El argumento en contra de la acción siempre salía con la primera excusa de tratarse de un experimento frankensteiniano, semejante al papel de jugar a ser dioses y las terribles consecuencias que ello conllevaba. Sin embargo, el argumento llegado de la moralidad judeocristiana, no contempla realmente que este papel de jugar a deidades lleva ya buena parte de nuestro desarrollo como civilización, donde hemos arrebatado a la naturaleza buena parte de sus poderes, el control sobre el planeta y todos los seres que lo habitan.
La propuesta del antropoceno tiene fuerte trascendencia en esto. Un periodo geológico que, por ser nosotros los principales actores climáticos del planeta, lleva nuestro nombre. La moralidad de nuestros actos como especie hace parte del papel que hemos de asumir dentro de este rol protagónico, pero no nos dice mucho sobre la resurrección de especies de forma deliberada, porque de por sí ya el ser humano se encuentra parado en dicho papel de deidad terrenal.

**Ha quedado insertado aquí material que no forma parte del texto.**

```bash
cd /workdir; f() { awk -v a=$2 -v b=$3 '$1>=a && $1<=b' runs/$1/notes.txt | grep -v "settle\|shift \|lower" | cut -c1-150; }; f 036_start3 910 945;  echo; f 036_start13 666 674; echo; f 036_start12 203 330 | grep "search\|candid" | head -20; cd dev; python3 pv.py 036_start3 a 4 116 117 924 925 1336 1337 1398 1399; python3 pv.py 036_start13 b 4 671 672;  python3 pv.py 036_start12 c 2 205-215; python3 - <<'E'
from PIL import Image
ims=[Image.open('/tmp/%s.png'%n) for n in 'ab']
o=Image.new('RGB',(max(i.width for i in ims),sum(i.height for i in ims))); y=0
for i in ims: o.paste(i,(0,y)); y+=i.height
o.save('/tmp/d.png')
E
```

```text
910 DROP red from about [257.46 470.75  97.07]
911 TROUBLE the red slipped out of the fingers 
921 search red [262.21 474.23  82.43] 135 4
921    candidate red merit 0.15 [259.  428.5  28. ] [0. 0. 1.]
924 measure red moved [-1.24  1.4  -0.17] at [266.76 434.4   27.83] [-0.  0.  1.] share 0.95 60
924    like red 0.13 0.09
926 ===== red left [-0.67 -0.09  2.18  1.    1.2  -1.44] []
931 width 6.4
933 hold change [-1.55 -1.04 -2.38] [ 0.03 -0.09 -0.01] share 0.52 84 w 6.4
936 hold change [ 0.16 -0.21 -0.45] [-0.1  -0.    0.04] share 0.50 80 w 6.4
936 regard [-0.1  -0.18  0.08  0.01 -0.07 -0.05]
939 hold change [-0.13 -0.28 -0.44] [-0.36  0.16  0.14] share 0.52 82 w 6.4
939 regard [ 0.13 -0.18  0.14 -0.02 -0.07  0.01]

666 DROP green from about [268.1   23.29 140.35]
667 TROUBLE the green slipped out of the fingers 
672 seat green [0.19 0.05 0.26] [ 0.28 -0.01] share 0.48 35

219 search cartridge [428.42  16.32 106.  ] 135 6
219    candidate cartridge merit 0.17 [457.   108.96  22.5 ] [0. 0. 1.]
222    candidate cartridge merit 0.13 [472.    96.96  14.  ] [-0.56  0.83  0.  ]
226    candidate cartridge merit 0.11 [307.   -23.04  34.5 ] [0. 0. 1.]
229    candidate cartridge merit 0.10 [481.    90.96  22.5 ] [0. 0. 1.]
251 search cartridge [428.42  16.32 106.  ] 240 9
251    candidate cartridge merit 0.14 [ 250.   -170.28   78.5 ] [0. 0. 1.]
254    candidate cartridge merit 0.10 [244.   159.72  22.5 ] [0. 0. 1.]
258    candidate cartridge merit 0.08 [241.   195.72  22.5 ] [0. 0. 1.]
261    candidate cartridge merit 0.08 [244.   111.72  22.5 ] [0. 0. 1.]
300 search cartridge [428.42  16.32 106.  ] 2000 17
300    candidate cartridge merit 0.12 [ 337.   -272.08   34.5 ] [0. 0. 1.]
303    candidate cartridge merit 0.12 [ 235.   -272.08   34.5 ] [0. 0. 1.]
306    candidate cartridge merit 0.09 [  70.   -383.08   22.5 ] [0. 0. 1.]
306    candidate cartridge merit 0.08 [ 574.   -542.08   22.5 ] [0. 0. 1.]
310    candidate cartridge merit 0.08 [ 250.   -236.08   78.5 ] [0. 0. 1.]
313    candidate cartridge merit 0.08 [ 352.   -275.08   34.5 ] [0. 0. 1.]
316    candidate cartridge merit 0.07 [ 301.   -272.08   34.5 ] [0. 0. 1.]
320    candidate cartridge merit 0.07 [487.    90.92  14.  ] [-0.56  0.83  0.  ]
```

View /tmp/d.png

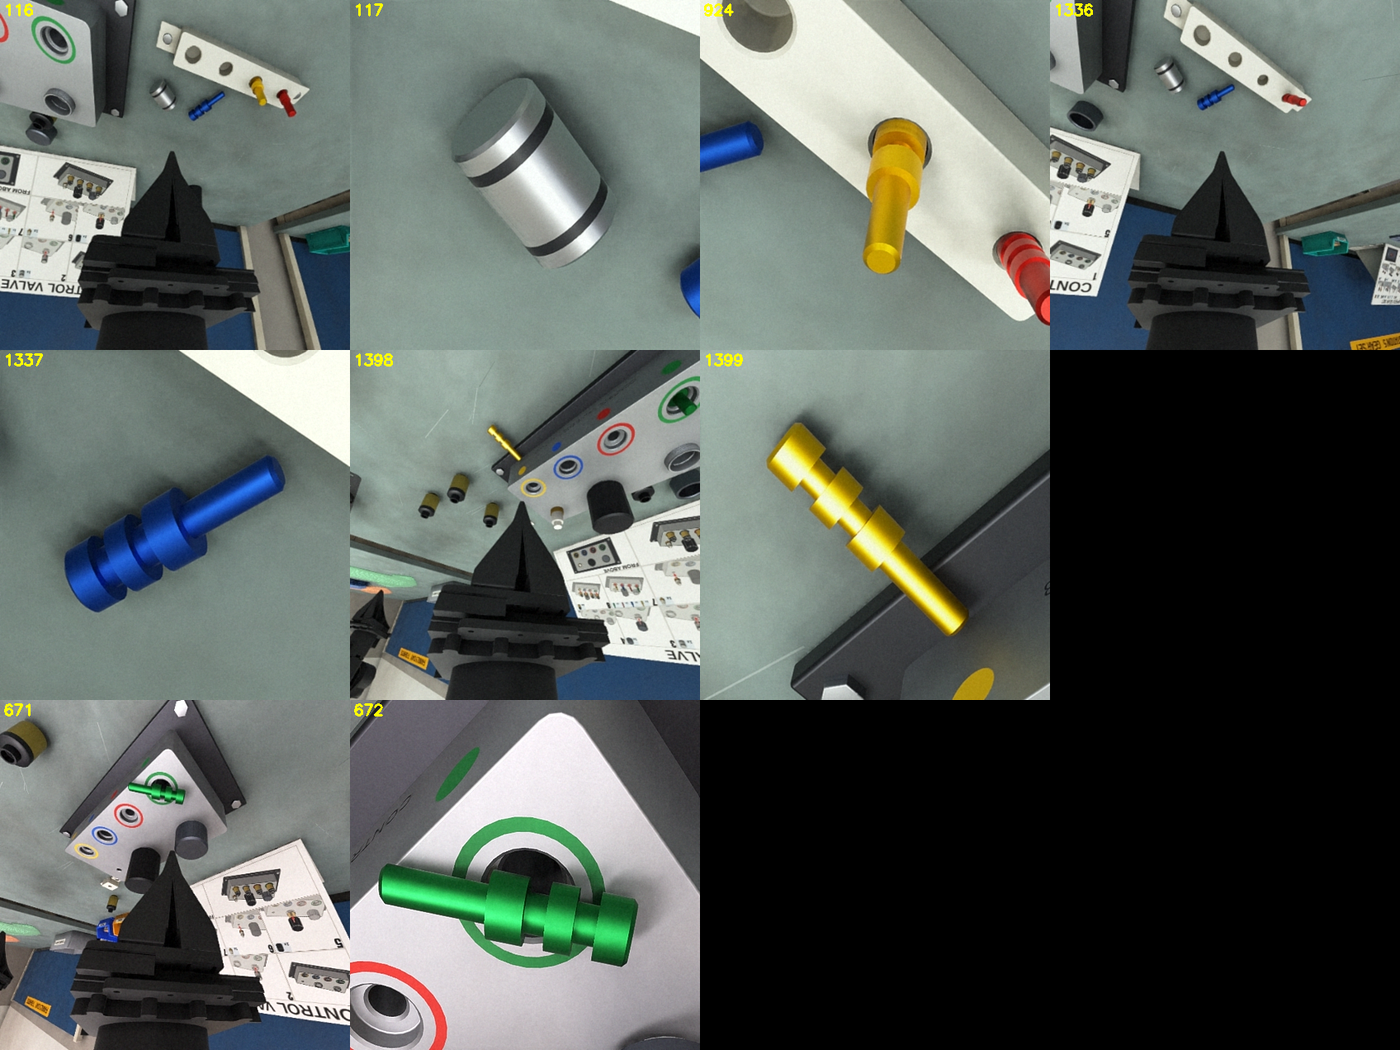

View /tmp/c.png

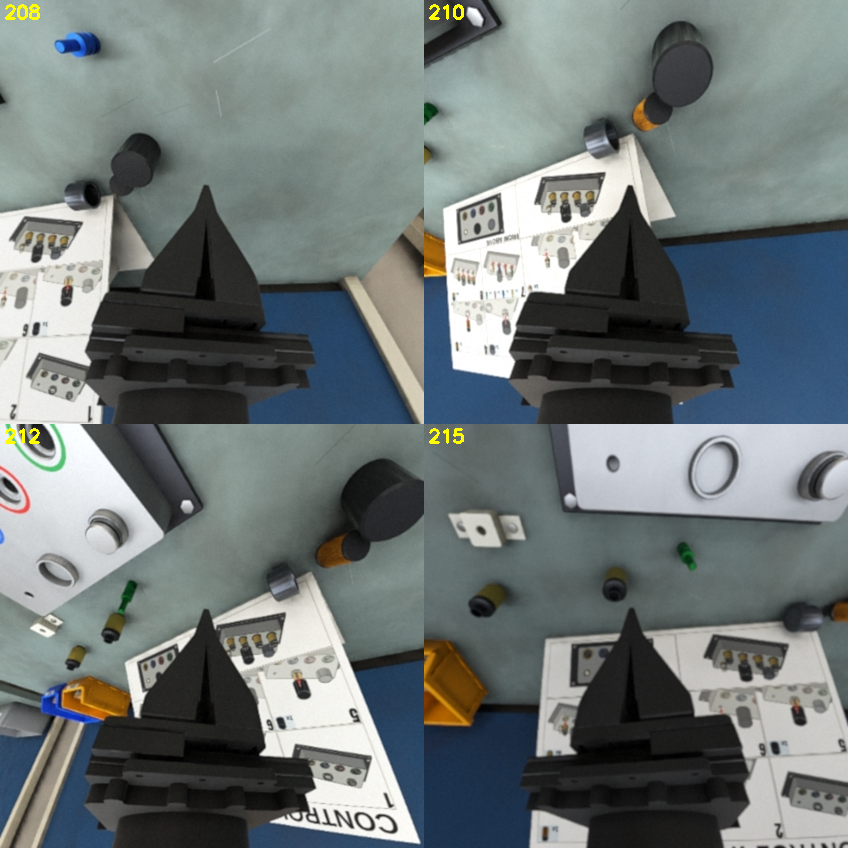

Entonces surgiría la pregunta sobre la necesidad del acto ¿Para qué queremos resucitar al mamut lanudo? La primera respuesta parece obvia y es propia de nuestra era: la capacidad de hacerlo. Los poderes entregados por la ingeniería genética ya han sido usados para el desarrollo de cultivos resistentes al deterioro o las plagas, el desarrollo de fármacos o la modificación propia del cuerpo humano. Es por tanto claro que, de existir la posibilidad, la resurrección de especies declaradas extintas incrementa nuestro ego como civilización.
El segundo asunto se desprende del anterior: el interés comercial. La capacidad de llevar a cabo una acción no lleva necesariamente a su realización. En este caso, la capacidad de revivir al gigante lanudo siberiano no implica que haya gente dispuesta a hacerlo. Es aquí donde el interés comercial, materializado en el gigante siberiano como nueva atracción turística de las heladas tierras del norte, toma relevancia como una gran oportunidad comercial.
El tercer aspecto radica en lo ambiental. Se estima que el gigante lanudo cumplió en el pasado el mismo papel que cumplen sus primos en las sabanas africanas, el de fertilizar el suelo con sus desechos y limpiarlo a base de mover la materia vegetal en el suelo, contribuyendo al cuidado del ecosistema. Introducir al mamut en las heladas tierras siberianas podría mitigar el deterioro ambiental surgido por nuestras actividades. Dicha idea parece ser respaldada por experimentos llevados a cabo con renos, bisontes y caballos yakutos en el terreno siberiano, animales que alguna vez formaron parte de dicho ecosistema. Su reintroducción ha probado mejoras en la calidad del ecosistema como el enfriamiento del permafrost.
Finalmente, se puede pensar en un último factor: el sentido de redención o responsabilidad humana. Se estima que fuera de África, donde los grandes animales eran conscientes de nuestra amenaza como cazadores, la desaparición de la megafauna -a la que pertenece el mamut lanudo- fue causa directa del ser humano. Esta hipótesis respaldada por historiadores como Yuval Harari, afirma que la extinción del mamut, junto a otras muchas especies de la edad del hielo, es nuestra responsabilidad directa. La resurrección del animal se podría pensar en ese caso como un deber, sino como una obligación moral.
Independiente de la postura que se tome para la justificación del acto, la resurrección del mamut es solo uno de los tantos ejemplos de nuestro impacto como humanidad sobre el sistema biótico. De esta forma, ya no solo eliminamos especies, sino que las resucitamos de acuerdo a nuestros preceptos morales sobre cómo ha de ser el mundo natural. En un futuro, cuando se hable del antropoceno, se contará la historia de cómo en el registro fósil aparecerán criaturas desaparecidas hace miles de años por acciones de laboratorio de un montón de simios calvos híper-desarrollados cognitivamente.